Litigation-related net charges (credits) - These adjustments include certain significant product liability and other litigation-related charges and credits. These amounts are excluded by management in assessing our operating performance, as well as from our operating segments' measures of profit and loss used for making operating decisions and assessing performance. Accordingly, management excluded these amounts for purposes of calculating these non-GAAP financial measures to facilitate an evaluation of our current operating performance and a comparison to our past operating performance.

Debt extinguishment charges - This item represents premiums, accelerated amortization of debt issuance costs and investor discount costs net of interest rate hedge gains related to the early extinguishment of $1.0 billion of public senior notes during the second quarter of 2015. These adjustments are not expected to recur and do not reflect expected ongoing operating results. Accordingly, management excluded these amounts for purposes of calculating these non-GAAP financial measures to facilitate an evaluation of our current operating performance and a comparison to our past operating performance.

Pension termination charges - This item represents charges associated with the termination of the Guidant Retirement Plan, a frozen defined benefit plan. These charges are not expected to recur after 2015 and do not reflect expected ongoing operating results. Accordingly, management has excluded these amounts for purposes of calculating these non-GAAP financial measures to facilitate an evaluation of our current operating performance and a comparison to our past operating performance.

Amortization expense - We record intangible assets at historical cost and amortize them over their estimated useful lives. Amortization expense is excluded from management's assessment of operating performance and is also excluded from our operating segments' measures of profit and loss used for making operating decisions and assessing performance. Accordingly, management has excluded amortization expense for purposes of calculating these non-GAAP financial measures to facilitate an evaluation of our current operating performance and a comparison to our past operating performance.

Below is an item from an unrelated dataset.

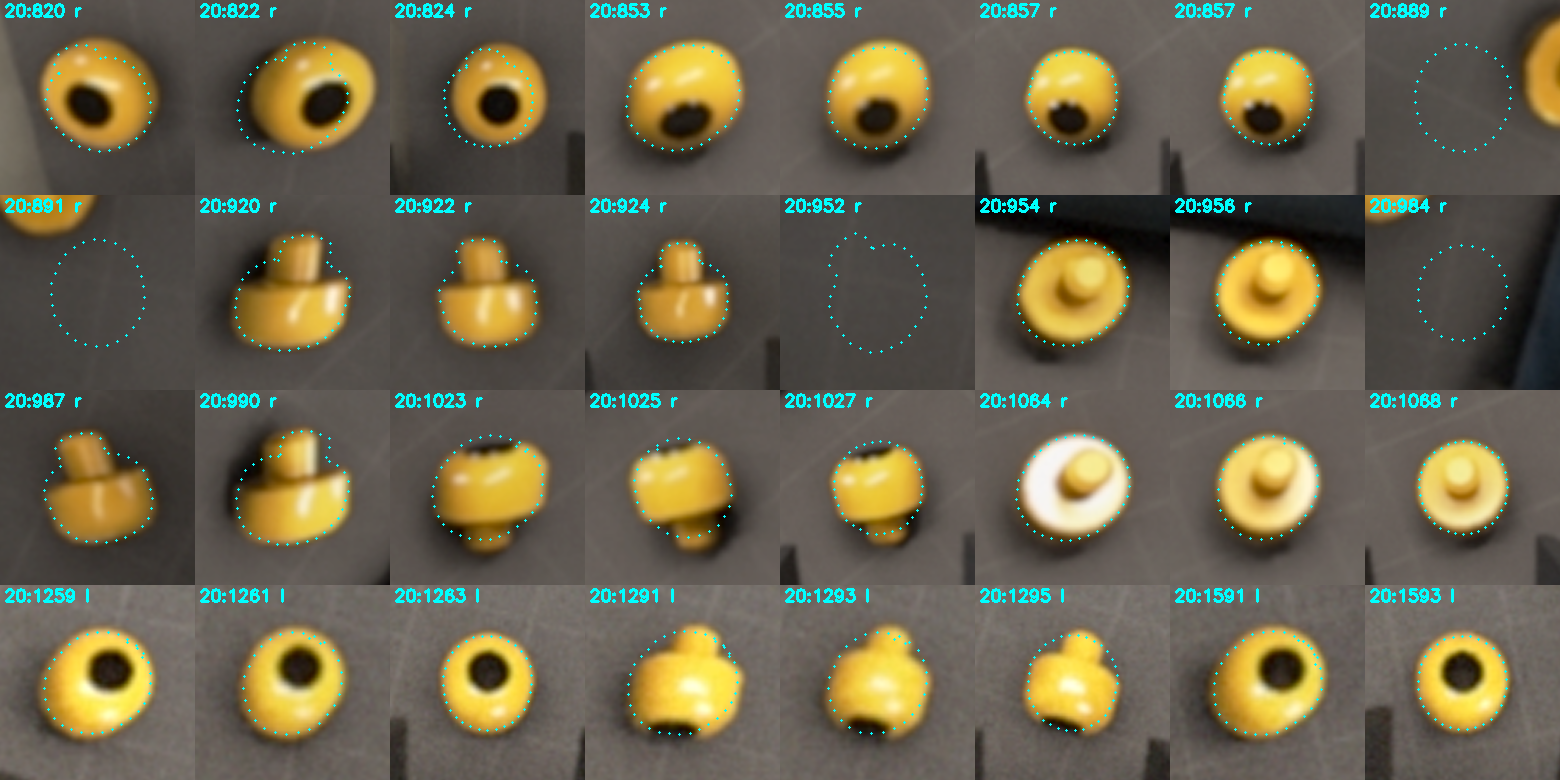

Adjusted Net Sales Excluding the Impact of Changes in Foreign Currency Exchange Rates and/or the Impact of Recent Acquisitions with Significant Sales

The impact of changes in foreign currency exchange rates is highly variable and difficult to predict. The impact of recent acquisitions with significant sales in the current period and no prior period equivalent may distort our presentation of organic growth. Accordingly, management excludes the impact of changes in foreign currency exchange rates and/or the impacts of recent acquisitions with significant sales for purposes of reviewing the net sales and growth rates to facilitate an evaluation of our current operating performance and a comparison to our past operating performance.






Adjusted net income and adjusted net income per share that exclude certain amounts, and adjusted net sales that exclude the impact of changes in foreign currency exchange rates and/or the impacts of recent acquisitions with significant sales, are not in accordance with U.S. GAAP and should not be considered in isolation from or as a replacement for the most directly comparable GAAP financial measures. Further, other companies may calculate these non-GAAP financial measures differently than we do, which may limit the usefulness of those measures for comparative purposes.